What the media fails to mention -- and Hastings would never bring up, assuming, again, he's even conscious to the reality -- is that the 2011 split/price hike was actually Hastings' best decision ever as Netflix CEO. That is, of course, if your goal for Netflix is long-term shareholder value creation, not the momentum-fueled magic carpet ride Hastings implicated as one reason for his stock's run.
By not seriously considering revenue outside of subscription dollars, Hastings, over the long run, does investors a disservice. And you can make the case he could ultimately hurt Netflix end users.
From an investment perspective, Hastings is not maximizing Netflix's potential. He will tell you, presumably, that by focusing on $8/month all-you-can-eat and not doing adverting, on-demand and/or e-commerce, he preserves the sanctity of the Netflix service. That's a line of crap.

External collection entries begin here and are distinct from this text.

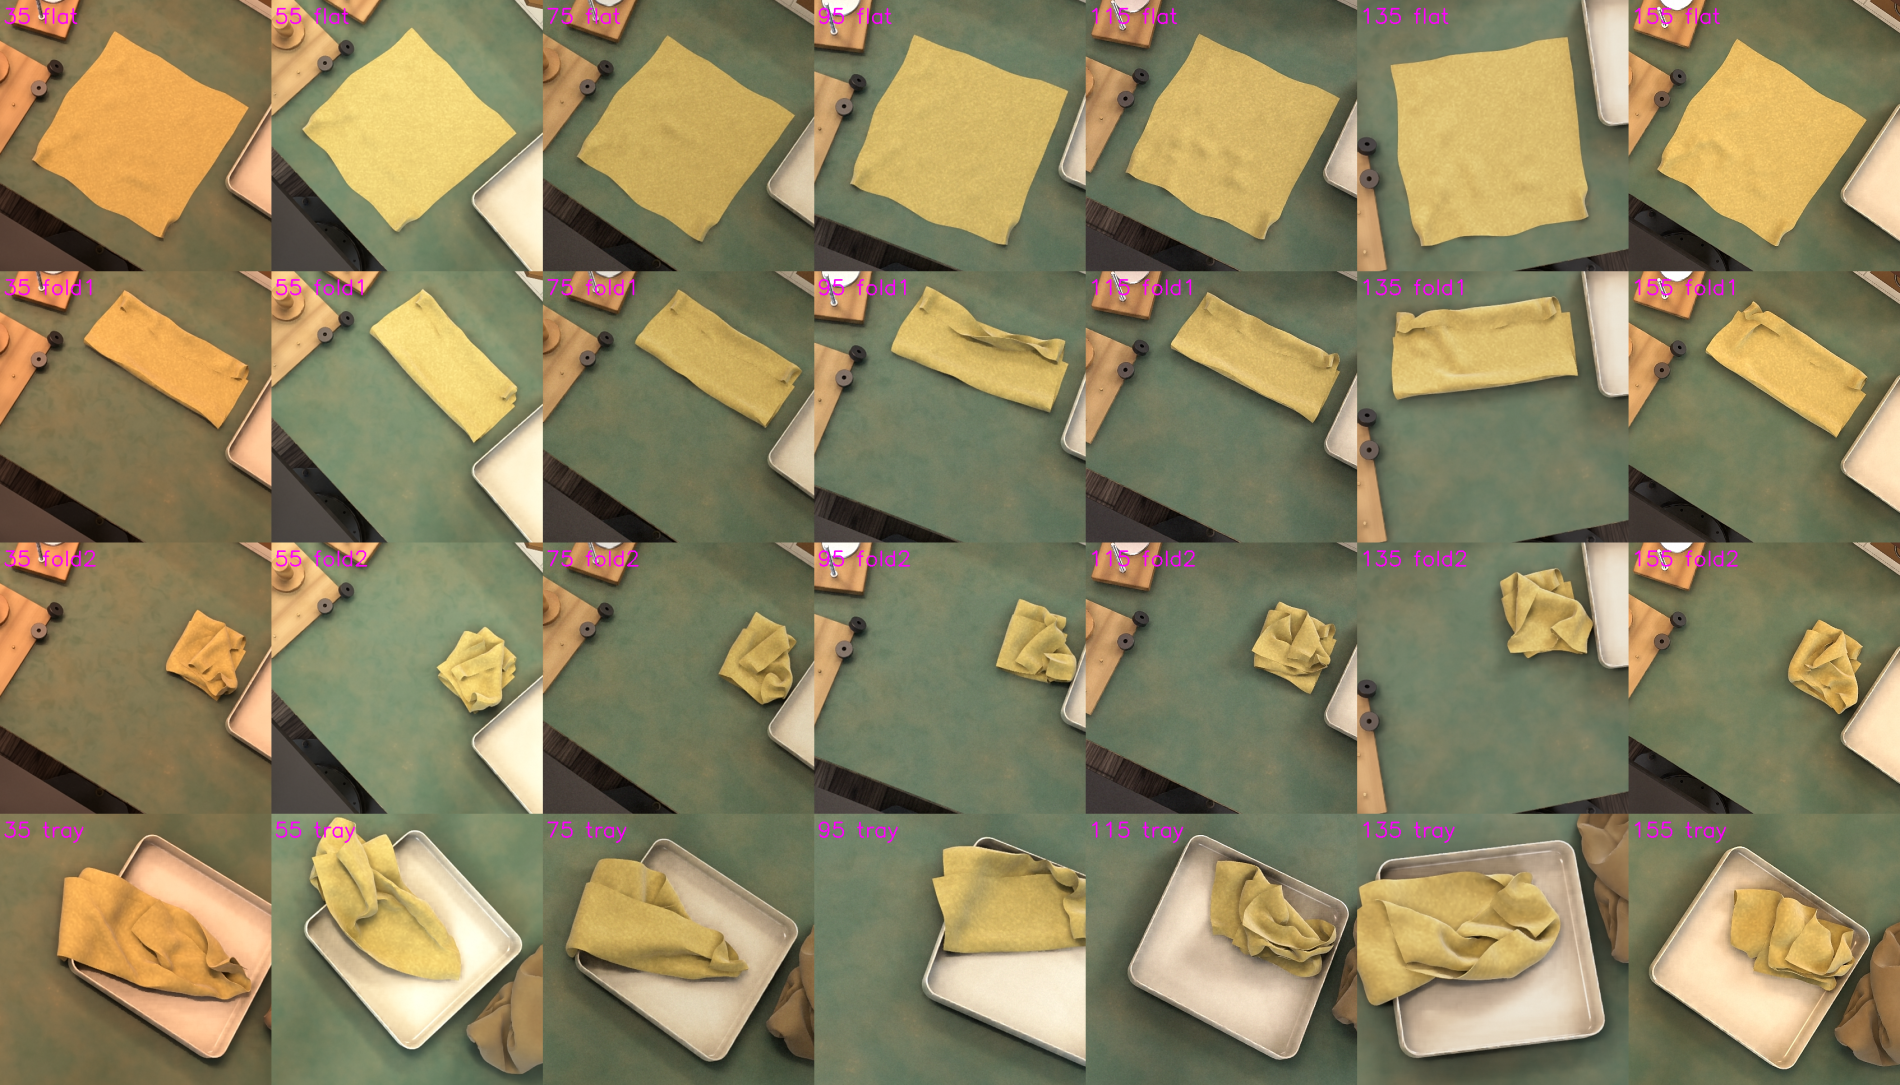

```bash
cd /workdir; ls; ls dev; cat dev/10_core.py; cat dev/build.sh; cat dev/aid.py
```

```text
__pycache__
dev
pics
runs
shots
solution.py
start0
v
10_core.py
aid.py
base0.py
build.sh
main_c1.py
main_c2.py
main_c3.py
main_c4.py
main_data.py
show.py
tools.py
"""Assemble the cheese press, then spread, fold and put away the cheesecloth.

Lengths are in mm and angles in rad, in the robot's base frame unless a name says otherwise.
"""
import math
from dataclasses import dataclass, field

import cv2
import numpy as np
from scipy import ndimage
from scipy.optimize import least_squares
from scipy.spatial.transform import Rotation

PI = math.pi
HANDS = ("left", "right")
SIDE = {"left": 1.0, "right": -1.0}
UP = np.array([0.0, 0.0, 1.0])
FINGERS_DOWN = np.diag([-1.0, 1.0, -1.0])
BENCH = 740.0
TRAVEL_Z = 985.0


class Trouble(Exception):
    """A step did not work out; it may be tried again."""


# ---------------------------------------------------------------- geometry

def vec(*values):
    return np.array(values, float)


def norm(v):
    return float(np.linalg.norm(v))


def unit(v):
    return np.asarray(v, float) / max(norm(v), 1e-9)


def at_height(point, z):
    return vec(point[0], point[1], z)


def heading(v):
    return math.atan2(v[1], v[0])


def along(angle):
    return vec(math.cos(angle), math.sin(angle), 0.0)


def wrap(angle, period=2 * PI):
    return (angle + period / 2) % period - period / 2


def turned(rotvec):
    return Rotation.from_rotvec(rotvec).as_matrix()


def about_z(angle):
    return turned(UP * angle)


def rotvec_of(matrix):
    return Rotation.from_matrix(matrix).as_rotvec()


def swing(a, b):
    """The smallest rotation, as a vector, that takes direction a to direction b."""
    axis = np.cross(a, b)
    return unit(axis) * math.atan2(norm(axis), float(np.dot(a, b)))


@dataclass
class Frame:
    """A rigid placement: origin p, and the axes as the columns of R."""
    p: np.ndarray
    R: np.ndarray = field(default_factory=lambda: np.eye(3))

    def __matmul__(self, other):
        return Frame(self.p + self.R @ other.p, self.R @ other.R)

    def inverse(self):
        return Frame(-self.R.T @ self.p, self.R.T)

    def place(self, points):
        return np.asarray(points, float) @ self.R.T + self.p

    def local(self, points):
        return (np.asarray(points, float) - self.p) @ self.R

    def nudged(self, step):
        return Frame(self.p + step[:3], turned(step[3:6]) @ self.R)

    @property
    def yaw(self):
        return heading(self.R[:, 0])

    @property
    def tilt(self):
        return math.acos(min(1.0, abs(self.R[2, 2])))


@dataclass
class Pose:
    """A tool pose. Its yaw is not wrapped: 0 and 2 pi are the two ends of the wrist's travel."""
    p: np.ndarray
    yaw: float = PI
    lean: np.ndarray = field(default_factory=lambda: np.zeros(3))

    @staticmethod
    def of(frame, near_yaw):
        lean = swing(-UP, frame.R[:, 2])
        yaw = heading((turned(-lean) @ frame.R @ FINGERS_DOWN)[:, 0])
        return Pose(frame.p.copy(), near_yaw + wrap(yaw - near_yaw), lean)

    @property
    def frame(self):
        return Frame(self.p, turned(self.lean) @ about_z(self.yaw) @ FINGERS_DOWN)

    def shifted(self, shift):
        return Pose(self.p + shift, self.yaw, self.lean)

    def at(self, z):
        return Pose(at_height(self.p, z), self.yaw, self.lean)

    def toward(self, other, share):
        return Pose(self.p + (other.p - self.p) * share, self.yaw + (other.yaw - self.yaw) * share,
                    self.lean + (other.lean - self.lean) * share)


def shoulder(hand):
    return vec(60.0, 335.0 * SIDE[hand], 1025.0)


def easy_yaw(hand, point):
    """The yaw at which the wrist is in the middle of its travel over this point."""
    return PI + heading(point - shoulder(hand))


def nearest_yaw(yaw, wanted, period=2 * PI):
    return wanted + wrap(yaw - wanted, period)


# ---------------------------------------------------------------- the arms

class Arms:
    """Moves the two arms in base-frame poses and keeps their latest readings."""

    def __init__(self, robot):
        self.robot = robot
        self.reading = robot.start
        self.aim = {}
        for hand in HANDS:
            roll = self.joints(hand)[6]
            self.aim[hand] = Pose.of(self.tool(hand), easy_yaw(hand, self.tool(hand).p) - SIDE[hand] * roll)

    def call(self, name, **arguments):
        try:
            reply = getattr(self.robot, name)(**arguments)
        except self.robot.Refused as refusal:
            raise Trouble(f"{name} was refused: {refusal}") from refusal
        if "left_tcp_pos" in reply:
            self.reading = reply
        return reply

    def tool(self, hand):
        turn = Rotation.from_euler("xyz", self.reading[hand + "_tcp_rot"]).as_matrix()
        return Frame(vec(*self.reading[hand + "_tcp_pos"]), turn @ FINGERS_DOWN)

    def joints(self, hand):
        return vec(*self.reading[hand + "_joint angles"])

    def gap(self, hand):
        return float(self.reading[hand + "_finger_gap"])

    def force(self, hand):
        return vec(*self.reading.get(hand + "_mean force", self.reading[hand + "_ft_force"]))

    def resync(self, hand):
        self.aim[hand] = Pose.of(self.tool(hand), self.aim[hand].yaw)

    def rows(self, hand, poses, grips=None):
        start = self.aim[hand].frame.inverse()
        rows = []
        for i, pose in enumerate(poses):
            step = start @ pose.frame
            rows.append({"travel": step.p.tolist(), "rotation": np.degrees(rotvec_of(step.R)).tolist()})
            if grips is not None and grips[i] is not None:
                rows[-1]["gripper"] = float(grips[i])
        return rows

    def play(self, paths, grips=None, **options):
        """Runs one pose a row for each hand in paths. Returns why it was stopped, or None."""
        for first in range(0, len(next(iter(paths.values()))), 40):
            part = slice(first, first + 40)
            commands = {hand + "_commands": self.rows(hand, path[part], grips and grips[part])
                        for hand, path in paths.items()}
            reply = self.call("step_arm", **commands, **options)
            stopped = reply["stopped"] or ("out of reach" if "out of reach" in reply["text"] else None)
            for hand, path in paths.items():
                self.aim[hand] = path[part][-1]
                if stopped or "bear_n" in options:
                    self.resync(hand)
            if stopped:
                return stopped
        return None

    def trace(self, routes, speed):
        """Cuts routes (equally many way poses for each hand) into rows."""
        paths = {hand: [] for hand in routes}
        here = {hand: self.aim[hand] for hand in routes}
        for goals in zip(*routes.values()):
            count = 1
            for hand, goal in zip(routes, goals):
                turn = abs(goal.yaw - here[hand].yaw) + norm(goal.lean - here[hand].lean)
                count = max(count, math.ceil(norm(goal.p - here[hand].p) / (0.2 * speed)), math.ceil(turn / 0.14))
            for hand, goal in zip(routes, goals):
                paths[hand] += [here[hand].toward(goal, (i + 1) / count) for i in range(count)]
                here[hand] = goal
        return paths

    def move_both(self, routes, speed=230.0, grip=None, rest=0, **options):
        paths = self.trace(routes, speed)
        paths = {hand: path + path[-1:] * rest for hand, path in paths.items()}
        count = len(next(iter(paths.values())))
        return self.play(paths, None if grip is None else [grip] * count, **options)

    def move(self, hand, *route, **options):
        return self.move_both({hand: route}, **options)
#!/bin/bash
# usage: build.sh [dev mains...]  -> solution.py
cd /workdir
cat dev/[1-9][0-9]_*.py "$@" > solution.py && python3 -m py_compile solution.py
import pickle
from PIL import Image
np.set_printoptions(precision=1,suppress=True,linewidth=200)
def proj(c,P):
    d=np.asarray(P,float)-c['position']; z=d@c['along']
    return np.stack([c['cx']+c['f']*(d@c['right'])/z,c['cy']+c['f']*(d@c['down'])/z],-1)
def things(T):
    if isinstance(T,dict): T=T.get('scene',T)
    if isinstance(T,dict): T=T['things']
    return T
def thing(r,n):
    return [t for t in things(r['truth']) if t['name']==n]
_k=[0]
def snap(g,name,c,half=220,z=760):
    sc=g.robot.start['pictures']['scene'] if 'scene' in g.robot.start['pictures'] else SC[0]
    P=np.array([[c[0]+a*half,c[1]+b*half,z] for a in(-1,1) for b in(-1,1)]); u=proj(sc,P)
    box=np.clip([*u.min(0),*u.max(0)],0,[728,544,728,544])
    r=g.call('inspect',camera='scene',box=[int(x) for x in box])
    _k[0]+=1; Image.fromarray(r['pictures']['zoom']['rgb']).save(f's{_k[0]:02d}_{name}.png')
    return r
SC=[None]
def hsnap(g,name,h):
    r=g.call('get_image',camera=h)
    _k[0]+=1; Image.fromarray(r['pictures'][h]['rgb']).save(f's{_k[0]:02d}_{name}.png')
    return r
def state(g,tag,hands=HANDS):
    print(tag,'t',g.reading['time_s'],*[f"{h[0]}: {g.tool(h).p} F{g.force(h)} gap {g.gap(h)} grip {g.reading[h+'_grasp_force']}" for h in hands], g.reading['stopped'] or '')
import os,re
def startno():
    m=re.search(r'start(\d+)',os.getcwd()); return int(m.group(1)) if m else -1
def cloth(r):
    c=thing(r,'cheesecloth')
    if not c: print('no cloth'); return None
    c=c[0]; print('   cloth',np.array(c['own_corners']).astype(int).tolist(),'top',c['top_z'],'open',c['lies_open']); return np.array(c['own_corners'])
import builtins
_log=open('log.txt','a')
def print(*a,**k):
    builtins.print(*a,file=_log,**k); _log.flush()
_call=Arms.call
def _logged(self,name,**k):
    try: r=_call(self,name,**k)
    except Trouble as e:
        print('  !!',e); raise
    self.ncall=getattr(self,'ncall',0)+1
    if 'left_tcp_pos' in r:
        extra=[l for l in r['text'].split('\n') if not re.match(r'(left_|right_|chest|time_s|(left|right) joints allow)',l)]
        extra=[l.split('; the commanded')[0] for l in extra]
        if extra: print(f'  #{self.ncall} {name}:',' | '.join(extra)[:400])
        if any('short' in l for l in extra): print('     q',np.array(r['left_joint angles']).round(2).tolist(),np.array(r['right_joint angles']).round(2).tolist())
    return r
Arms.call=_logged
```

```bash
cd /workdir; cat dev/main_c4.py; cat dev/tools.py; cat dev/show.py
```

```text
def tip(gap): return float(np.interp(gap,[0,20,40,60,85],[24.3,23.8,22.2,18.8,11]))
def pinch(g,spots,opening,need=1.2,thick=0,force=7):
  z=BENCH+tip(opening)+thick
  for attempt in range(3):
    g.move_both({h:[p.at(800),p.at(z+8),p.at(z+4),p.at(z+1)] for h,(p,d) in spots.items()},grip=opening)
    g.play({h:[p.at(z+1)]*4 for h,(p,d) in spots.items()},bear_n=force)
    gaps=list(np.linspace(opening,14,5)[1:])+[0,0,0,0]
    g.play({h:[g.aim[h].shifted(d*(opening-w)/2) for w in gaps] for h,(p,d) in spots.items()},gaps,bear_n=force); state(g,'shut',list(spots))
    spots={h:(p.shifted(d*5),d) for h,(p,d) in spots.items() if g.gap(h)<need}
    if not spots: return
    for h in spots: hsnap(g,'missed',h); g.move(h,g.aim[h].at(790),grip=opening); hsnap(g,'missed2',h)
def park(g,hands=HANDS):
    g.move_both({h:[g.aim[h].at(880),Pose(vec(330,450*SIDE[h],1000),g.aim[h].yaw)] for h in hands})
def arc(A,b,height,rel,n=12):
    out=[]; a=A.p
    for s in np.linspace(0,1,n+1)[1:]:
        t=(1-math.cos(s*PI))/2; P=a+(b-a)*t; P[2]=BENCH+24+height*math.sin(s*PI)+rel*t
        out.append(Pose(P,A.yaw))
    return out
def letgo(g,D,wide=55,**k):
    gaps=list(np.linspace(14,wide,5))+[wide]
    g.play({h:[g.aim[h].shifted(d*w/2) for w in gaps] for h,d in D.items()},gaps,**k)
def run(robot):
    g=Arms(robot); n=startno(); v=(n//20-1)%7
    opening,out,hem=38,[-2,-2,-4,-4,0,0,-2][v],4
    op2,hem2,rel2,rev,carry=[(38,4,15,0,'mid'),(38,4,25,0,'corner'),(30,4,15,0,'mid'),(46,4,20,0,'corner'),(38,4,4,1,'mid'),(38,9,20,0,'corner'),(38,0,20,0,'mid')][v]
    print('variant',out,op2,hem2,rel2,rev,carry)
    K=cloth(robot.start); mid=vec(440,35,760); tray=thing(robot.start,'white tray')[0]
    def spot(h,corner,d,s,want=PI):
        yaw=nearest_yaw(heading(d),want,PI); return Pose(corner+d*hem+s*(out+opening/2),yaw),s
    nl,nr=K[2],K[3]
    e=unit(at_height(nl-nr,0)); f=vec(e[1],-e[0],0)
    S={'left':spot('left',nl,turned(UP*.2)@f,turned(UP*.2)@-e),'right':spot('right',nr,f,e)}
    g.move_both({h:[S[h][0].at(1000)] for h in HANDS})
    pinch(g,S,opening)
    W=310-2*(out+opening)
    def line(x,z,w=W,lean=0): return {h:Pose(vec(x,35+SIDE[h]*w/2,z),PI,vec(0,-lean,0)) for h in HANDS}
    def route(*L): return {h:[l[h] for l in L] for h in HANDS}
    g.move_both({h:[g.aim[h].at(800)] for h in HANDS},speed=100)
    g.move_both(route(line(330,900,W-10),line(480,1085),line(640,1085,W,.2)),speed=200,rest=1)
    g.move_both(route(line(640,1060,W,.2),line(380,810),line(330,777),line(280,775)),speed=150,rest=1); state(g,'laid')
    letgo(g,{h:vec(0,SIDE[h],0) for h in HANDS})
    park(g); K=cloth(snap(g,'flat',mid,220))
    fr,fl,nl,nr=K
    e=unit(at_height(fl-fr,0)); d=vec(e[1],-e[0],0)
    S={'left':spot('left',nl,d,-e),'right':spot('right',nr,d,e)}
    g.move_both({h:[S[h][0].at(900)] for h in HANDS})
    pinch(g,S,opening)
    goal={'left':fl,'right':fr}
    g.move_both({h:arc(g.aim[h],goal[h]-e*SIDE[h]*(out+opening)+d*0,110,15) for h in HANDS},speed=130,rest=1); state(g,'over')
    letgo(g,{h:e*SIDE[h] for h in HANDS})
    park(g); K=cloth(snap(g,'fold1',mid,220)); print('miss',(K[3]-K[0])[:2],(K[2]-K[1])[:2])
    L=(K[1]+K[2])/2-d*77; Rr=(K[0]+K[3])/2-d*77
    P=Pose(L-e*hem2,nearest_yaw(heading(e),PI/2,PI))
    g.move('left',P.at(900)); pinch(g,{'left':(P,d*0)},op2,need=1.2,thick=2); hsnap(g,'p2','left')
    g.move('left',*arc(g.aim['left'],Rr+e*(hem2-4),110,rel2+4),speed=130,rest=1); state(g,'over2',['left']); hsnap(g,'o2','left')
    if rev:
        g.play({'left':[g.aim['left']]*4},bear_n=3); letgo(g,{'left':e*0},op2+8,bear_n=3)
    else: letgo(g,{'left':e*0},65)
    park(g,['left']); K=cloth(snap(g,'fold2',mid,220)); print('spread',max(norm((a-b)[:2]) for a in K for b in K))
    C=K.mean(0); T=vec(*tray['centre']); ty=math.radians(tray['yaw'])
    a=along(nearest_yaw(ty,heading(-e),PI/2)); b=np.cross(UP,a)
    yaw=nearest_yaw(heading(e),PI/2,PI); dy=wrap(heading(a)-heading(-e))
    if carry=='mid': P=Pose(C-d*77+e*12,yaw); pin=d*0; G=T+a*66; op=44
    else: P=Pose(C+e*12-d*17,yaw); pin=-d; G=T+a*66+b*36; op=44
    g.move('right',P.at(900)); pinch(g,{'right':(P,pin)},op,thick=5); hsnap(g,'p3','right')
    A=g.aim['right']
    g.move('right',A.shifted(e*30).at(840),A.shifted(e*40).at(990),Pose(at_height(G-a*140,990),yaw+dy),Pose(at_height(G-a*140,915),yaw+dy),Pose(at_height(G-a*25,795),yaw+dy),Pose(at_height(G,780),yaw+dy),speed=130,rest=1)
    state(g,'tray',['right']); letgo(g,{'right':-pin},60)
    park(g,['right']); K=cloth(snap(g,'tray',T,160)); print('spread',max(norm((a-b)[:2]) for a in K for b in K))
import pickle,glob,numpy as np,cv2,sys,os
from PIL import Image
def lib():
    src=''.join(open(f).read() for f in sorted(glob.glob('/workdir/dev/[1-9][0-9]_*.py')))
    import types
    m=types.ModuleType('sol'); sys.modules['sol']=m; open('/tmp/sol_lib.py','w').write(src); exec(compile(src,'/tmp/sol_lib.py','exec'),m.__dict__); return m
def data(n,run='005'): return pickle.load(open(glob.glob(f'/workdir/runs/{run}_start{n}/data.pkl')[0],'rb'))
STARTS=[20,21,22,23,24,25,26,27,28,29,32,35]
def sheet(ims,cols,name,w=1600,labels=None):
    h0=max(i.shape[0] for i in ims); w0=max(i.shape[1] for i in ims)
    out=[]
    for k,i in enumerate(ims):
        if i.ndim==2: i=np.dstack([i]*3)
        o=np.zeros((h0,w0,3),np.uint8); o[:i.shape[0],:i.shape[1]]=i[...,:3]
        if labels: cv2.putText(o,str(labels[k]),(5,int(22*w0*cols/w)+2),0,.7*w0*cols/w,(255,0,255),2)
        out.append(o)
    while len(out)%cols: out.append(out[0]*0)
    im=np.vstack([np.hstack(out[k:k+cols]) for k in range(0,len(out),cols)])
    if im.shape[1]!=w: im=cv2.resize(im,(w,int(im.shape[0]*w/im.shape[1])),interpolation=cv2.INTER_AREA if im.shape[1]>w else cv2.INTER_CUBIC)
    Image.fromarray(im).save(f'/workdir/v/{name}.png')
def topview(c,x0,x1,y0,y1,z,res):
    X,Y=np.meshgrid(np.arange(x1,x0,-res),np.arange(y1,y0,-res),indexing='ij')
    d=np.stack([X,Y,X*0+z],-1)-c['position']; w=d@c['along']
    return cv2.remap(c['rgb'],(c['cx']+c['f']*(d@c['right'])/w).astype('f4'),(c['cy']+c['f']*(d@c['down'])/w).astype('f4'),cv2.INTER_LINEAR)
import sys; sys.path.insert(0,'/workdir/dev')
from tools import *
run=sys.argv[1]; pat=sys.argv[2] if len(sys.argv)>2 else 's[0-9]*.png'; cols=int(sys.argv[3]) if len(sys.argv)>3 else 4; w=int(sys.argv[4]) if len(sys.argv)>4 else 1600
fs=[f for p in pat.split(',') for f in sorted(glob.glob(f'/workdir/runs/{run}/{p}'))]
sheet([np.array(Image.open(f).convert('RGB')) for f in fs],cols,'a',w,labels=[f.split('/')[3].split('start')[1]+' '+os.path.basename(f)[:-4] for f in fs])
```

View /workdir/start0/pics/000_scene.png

Hastings has no plan beyond the hope Netflix can achieve the aforementioned scale. Other companies -- ranging from Twitter (TWTR) to LinkedIn (LNKD) and Facebook (FB) -- manage the need to stay true to a wholesome mission with the necessity of running a business that will not catch fat and happy investors with their collective pants down. You can't simply look at the run from $65 to $350 and say nothing else matters. That's a beyond dangerous proposition. It's reckless and irresponsible.Either Hastings is the great visionary he makes himself out to be or not. Advertising does not have to come in the form we see on Hulu or traditional television. It doesn't have to be 15-, 30- or 60-second commercial spots. It doesn't even have to be a "brought to you by" type of thing. I'm not the genius here. Reed is. Certainly, he could find an innovative and exciting way to make advertising un-intrusive. Maybe even as asset. Heck, Hastings and his chipped-tooth line mate Ted Sarandos like to chirp about how, on the heels of their alleged original programming success, Netflix might like to reinvent movies. So why can't they reinvent advertising? Make it something people actually look forward to seeing; not a plague they avoid at all costs. For goodness sake, I look forward to watching Canadian hockey telecasts because commercials out of Canada are so damn good, relative to what we get in the States. It doesn't take much. But, Reed is all about "much." The guy's ahead of our collective time; surely he could crack the code here. There's nothing stopping the one-two punch of Hastings-Sarandos and, out of the bullpen, the great bean counter, Netflix CFO David Wells! Isn't Hastings-Sarandos-Wells' job to create value? To find a way to maximize profit and revenue while not degrading the user experience? They're not doing it right now; instead they're busy playing the role of Hollywood celebrities, fat check writers and snazzy press release approvers. But I digress ... If you're a subscriber, you might root for Netflix to find some other way to make money. IMNSHO, the company will have a difficult time maintaining its average to slightly-above average content selection on the backs of an $8/month subscriber base that could, at a moment's notice, relatively speaking, hit the proverbial wall. Follow @rocco_thestreet --Written by Rocco Pendola in Santa Monica, Calif.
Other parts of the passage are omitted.